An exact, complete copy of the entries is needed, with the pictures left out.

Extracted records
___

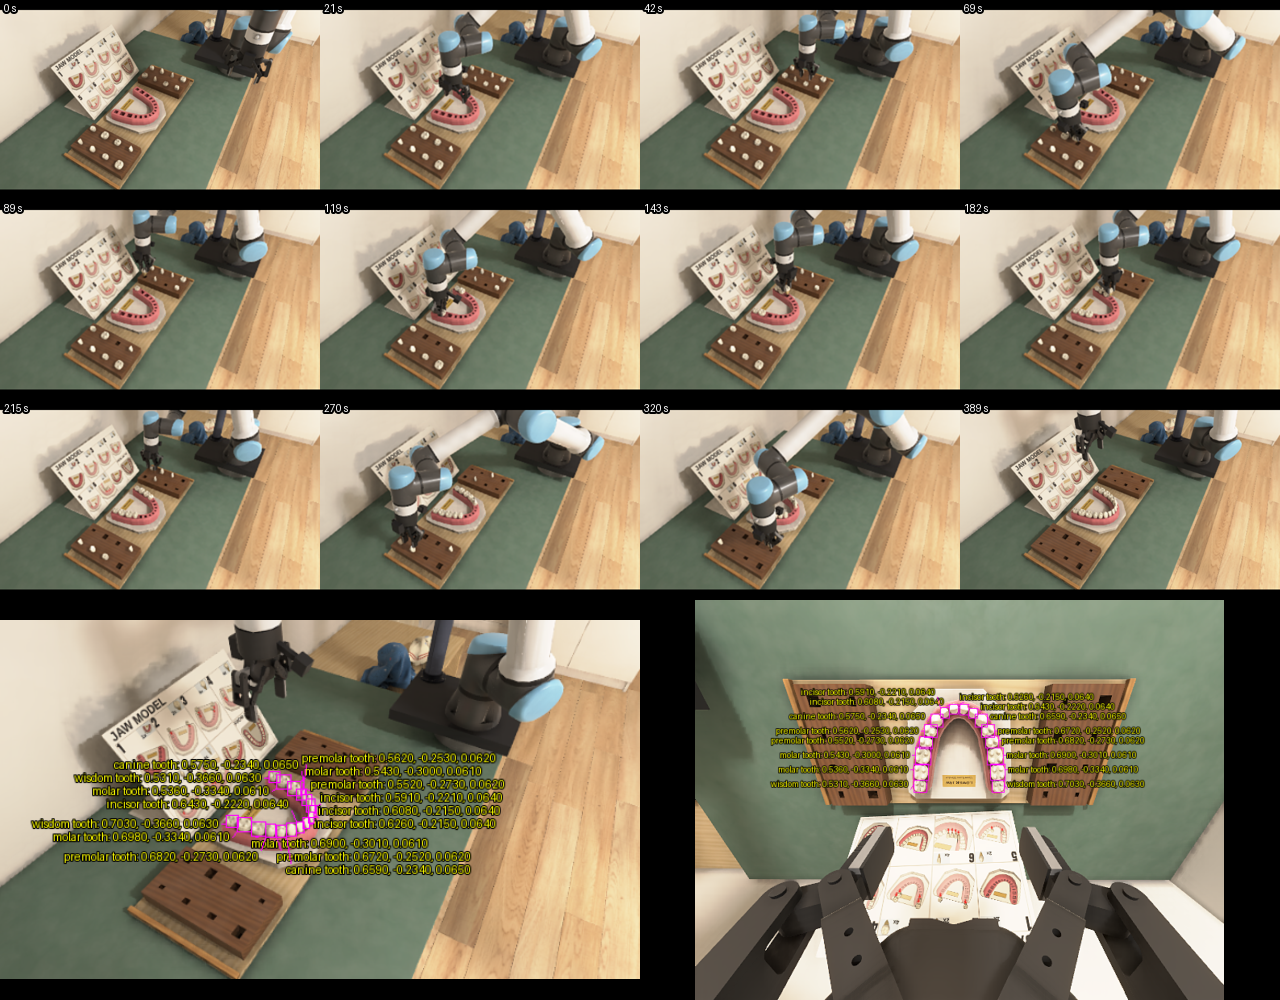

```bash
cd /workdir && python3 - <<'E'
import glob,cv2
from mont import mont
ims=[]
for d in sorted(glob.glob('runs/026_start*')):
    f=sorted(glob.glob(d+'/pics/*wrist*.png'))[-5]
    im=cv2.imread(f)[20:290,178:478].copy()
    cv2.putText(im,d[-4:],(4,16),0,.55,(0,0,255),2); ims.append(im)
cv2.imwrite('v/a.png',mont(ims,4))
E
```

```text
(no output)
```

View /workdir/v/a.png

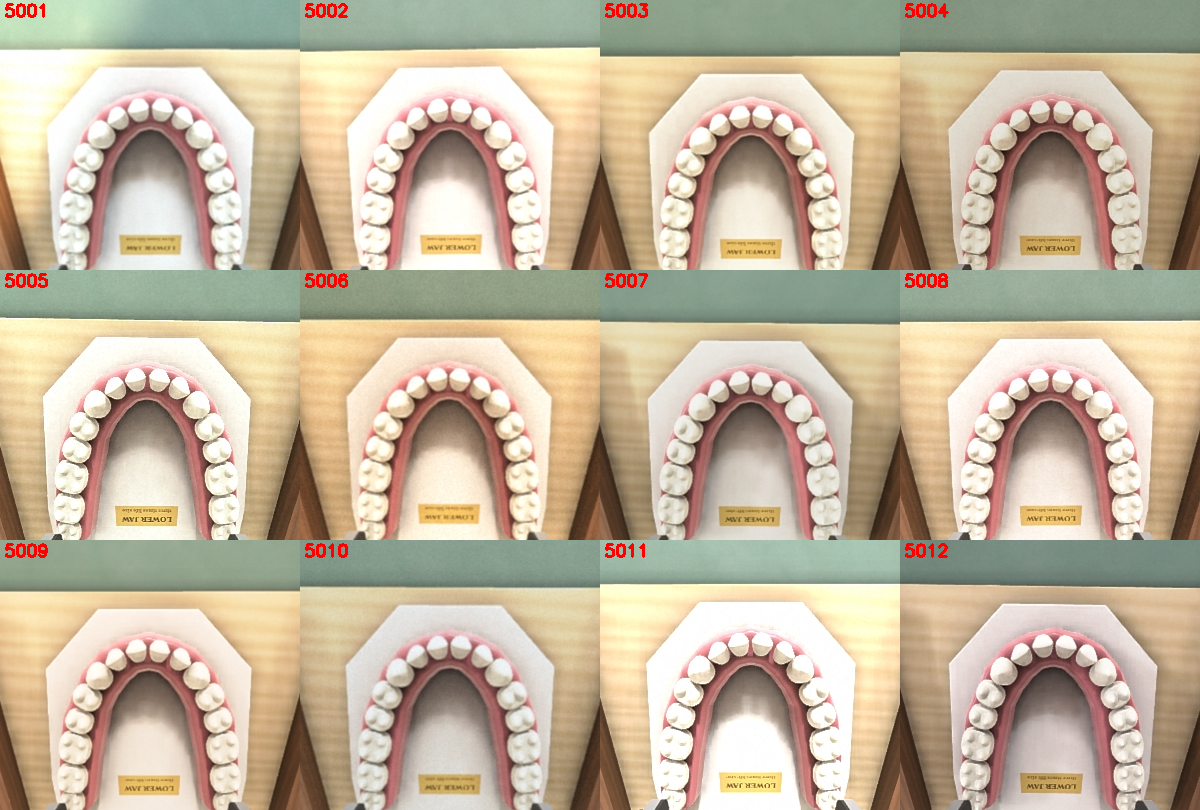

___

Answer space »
```bash
cd /workdir && python3 - <<'E'
import glob,cv2
from mont import mont
ims=[]
for d in sorted(glob.glob('runs/026_start*')):
    f=sorted(glob.glob(d+'/pics/*wrist*.png'))[-5]
    im=cv2.imread(f)[20:290,178:478].copy()
    cv2.putText(im,d[-4:],(4,16),0,.55,(0,0,255),2); ims.append(im)
cv2.imwrite('v/a.png',mont(ims,4))
E
```

```text
(no output)
```

View /workdir/v/a.png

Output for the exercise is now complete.